Un rapport parlementaire milite pour le non-paiement des cyberrançons
C’est presque un pavé jeté dans la marre. Alors que les défis et limites de l’assurance du risque cyber ne cessent d’apparaître au grand jour avec l’accélération de la digitalisation durant la pandémie, la députée LREM Valéria Faure-Muntian entend faire avancer les choses. La présidente du groupe d’études Assurances à l’Assemblée nationale a rendu public un rapport dans lequel elle énonce 20 propositions pour «clarifier et définir les termes propres au champ du risque cyber, avant de délimiter une législation efficace susceptible de le réguler», «garantir la résilience et la défense des entreprises et collectivités françaises» et dynamiser le marché de la cyberassurance.
En définissant le risque cyber comme un ensemble de risques liés à une utilisation malveillante des systèmes informatiques et des technologies de l’information des particuliers, administrations ou entreprises, Valéria Faure-Muntian veut clarifier le volet juridique de l’assurance cyber. Ainsi, sur le paiement des rançons, qui fait débat entre les assureurs, elle tranche : «il convient d’inscrire dans la loi l’interdiction pour les assureurs de garantir, couvrir ou d’indemniser la rançon». Ce choix est justifié par l’alimentation de la cybercriminalité, l’encouragement à la récidive mais aussi l’incertitude sur la récupération des données malgré le paiement de la rançon.
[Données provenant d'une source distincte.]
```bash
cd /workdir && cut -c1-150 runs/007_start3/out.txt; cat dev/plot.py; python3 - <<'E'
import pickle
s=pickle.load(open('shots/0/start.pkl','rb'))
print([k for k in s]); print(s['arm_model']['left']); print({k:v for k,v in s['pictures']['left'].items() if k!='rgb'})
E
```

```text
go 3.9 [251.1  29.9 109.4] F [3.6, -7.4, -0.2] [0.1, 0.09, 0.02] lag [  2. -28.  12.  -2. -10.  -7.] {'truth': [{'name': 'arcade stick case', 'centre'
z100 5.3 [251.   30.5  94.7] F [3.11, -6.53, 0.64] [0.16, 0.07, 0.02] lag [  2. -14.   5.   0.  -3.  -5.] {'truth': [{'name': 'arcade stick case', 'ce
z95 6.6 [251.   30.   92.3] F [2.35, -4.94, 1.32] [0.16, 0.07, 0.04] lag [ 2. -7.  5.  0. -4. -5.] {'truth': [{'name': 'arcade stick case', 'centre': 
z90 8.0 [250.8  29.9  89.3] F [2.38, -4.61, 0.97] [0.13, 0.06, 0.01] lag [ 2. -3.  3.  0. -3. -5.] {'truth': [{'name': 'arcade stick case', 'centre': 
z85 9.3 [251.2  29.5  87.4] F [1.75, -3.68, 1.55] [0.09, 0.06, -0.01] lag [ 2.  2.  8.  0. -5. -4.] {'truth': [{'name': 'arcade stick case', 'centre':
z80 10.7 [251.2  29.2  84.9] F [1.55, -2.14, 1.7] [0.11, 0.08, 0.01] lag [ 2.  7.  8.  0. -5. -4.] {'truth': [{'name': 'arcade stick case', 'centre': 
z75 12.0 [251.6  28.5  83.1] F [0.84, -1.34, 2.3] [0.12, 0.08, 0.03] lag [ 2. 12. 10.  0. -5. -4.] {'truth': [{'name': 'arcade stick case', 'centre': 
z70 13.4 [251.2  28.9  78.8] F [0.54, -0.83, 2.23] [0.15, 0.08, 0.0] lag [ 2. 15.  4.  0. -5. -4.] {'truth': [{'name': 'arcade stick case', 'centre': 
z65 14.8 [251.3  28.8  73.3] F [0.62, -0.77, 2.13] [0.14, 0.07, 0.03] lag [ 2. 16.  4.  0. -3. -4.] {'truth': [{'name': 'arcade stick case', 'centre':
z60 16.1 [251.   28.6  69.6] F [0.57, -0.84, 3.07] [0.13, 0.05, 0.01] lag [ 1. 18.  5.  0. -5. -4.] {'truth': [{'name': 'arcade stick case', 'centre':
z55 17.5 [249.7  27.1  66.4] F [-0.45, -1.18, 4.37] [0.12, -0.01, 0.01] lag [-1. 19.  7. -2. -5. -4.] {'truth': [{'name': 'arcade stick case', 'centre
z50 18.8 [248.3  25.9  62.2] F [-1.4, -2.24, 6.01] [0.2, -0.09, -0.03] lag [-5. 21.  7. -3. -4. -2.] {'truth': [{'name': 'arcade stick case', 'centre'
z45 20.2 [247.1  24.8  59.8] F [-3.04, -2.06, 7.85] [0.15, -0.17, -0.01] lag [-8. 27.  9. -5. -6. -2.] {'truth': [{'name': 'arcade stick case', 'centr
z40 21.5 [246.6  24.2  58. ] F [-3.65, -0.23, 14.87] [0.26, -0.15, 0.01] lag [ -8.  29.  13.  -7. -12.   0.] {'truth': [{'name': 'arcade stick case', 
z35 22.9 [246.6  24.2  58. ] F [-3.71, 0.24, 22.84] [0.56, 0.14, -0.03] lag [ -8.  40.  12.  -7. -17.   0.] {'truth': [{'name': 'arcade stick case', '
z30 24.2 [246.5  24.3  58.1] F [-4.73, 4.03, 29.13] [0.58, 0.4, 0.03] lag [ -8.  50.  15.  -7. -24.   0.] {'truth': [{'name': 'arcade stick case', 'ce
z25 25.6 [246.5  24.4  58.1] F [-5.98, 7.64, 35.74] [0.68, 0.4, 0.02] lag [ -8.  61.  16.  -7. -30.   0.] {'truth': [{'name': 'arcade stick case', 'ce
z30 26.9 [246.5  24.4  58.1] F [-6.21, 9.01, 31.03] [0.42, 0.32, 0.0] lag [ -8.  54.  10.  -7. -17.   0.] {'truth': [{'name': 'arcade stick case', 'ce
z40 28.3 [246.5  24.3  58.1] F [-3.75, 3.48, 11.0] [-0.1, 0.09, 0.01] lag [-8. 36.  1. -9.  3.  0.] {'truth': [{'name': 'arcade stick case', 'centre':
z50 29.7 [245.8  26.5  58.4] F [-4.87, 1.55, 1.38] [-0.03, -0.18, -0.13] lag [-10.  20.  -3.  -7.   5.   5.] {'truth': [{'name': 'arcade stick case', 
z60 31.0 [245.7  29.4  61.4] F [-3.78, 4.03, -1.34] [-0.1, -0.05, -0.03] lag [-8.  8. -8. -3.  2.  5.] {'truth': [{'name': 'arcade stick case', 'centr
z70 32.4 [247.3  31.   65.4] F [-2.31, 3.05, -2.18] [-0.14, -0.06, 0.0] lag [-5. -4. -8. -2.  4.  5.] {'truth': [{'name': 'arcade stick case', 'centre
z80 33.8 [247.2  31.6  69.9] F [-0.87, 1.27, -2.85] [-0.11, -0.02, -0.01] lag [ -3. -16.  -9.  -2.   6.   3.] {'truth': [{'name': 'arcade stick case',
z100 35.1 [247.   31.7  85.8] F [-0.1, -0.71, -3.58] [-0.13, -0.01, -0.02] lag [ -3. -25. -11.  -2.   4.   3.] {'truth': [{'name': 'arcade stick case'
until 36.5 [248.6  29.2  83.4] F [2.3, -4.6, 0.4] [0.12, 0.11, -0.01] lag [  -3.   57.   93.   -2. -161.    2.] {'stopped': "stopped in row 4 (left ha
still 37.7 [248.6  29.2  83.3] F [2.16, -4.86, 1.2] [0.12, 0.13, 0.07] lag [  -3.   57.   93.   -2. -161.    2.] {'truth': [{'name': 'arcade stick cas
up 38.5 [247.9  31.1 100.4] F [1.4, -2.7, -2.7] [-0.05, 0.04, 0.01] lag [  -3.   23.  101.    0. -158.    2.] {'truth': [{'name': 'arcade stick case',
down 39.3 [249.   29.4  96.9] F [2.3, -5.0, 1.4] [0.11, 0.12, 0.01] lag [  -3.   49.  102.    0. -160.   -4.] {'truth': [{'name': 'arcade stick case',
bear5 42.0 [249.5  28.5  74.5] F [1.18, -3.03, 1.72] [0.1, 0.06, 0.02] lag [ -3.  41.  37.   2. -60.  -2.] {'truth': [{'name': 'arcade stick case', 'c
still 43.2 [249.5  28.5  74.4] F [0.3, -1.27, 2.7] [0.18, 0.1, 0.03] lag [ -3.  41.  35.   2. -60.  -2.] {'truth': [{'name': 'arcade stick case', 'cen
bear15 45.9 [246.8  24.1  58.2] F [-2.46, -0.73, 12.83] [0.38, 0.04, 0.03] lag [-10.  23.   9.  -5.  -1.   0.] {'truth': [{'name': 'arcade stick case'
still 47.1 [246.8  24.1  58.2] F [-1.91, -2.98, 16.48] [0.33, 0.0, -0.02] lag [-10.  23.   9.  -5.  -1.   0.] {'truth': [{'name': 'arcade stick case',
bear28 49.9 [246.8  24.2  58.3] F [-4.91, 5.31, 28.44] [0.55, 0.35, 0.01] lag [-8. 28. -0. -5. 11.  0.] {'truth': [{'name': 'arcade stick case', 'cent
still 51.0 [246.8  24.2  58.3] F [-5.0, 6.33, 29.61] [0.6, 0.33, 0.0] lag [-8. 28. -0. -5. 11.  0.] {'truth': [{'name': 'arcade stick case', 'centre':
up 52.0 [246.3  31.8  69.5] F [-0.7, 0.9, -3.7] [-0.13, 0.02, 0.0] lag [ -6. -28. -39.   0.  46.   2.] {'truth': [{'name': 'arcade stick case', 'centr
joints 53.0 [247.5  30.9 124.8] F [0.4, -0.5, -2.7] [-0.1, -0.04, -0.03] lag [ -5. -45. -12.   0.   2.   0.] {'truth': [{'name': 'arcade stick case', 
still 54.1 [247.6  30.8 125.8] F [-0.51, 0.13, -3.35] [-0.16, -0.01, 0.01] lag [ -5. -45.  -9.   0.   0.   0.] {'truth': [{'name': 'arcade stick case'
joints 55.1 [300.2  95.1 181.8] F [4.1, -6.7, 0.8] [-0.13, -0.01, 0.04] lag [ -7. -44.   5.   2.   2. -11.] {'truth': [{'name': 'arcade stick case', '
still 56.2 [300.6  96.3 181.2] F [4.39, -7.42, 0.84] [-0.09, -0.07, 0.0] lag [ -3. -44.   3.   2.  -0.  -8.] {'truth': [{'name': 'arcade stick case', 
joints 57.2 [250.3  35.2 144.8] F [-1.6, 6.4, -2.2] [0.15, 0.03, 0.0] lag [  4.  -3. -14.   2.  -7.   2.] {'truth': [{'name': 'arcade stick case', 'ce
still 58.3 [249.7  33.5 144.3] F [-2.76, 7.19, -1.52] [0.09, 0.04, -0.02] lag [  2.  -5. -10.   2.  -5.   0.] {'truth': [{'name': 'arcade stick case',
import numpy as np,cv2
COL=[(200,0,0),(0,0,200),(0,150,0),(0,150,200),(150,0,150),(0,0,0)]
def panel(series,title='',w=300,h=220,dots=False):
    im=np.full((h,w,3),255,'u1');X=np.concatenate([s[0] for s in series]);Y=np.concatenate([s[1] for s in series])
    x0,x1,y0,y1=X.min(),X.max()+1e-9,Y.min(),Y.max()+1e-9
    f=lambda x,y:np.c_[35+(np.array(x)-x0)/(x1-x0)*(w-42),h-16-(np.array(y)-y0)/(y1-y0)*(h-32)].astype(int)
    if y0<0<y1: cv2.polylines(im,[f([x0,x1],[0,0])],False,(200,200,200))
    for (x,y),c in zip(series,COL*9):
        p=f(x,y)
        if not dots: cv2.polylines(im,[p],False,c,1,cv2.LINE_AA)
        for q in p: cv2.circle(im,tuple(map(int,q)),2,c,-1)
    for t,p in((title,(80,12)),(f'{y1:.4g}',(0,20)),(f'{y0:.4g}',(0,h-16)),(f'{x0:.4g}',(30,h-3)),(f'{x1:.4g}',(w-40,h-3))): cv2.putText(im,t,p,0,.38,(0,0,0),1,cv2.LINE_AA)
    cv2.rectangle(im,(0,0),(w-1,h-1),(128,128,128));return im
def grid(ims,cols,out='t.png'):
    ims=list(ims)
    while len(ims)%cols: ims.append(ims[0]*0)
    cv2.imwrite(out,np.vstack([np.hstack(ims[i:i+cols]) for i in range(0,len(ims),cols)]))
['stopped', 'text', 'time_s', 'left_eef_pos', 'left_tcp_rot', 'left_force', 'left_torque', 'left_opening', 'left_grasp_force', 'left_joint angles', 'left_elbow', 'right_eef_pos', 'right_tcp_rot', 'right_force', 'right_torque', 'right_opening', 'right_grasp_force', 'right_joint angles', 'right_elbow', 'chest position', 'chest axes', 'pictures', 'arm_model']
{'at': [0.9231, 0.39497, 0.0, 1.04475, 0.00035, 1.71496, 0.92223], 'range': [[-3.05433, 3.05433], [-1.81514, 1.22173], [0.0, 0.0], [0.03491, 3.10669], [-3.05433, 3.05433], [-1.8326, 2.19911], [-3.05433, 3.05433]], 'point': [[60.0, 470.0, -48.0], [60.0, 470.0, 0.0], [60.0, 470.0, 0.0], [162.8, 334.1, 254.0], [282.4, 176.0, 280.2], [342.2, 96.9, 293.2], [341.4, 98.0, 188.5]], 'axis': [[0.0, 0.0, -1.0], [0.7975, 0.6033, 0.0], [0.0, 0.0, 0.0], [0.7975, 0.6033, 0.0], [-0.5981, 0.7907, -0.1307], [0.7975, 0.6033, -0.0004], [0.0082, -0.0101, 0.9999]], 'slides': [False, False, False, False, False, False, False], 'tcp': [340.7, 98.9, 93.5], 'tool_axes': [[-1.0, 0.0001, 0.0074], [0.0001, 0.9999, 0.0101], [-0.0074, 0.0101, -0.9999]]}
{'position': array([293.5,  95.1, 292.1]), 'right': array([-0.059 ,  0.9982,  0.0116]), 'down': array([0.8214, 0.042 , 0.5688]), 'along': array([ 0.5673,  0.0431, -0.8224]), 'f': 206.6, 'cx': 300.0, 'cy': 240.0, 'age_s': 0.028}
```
Sensibilisation et pôle de cyberdéfense offensif
Jérôme Notin, directeur général du Groupement d’intérêt public action contre la cybermalveillance (GIP ACYMA), rappelle dans la préface du rapport que «pour commencer à se protéger, il faut déjà prendre conscience des risques pour en accepter les contraintes». C’est pourquoi une sensibilisation annuelle des salariés des petites et moyennes entreprises (PME) au sujet est proposée. «Du civil au militaire, en passant par la police, la gendarmerie et la justice, il convient de renforcer la formation en cybersécurité», résume, de manière générale, le rapport. Seules les entreprises qui travaillent pour ou avec l’État et des opérateurs fournissant des services vitaux pour l’économie (OIV/OSE) se verraient alors obligées de se doter d’une police d’assurance cyber. Valéria Faure-Muntian propose aussi d’augmenter le soutien économique au GIP ACYMA pour la mise en place d’un futur observatoire national de la menace et du risque numérique.
En outre, la députée souligne que «si la cyber protection d’une partie du monde économique français est assurée par l’Anssi (Agence nationale de la sécurité des systèmes d’information), la cyberdéfense en la matière est une grande absente» puisque le commandement de la cyberdéfense des armées (COMCYBER) est limité à des finalités d’intérêts militaires. C’est pourquoi la proposition numéro 13 suggère de «créer au sein de l’État une agence nationale dédiée à des opérations cyber-offensives dans le secteur économique et industriel». Ce manque de possibilités offensives est aussi critiqué par d’autres dans le secteur financier. Bernard Gavgani, global chief information officer chez BNP Paribasdéplore ainsi «qu’une banque ne puisse pas riposter à une attaque».
Partenariat public-privé
Pour dynamiser le marché de l’assurance, les compagnies doivent monter en compétence sur leur propre risque et l’exposition de leur portefeuille. Puisqu’aucun acteur ne peut porter le risque seul, «il faut une coordination permettant aux assureurs européens de joindre leurs efforts», affirme la députée, proposant d’«envisager le partenariat public-privé pour le segment systémique du risque cyber». Une vision appelée de ses vœux par Frédéric de Courtois, directeur général d’Axa, lors de la présentation du Futur Risks Report d’Axa, dans lequel le risque cyber prend la deuxième place.
Valéria Faure-Muntian énonce deux dernières propositions pour dynamiser l’offre assurantielle : «créer une nouvelle branche d’assurance dédiée à la cyberassurance» et «développer des solutions hybrides de cybersécurité et de cyberassurance pour les PME et les collectivités territoriales».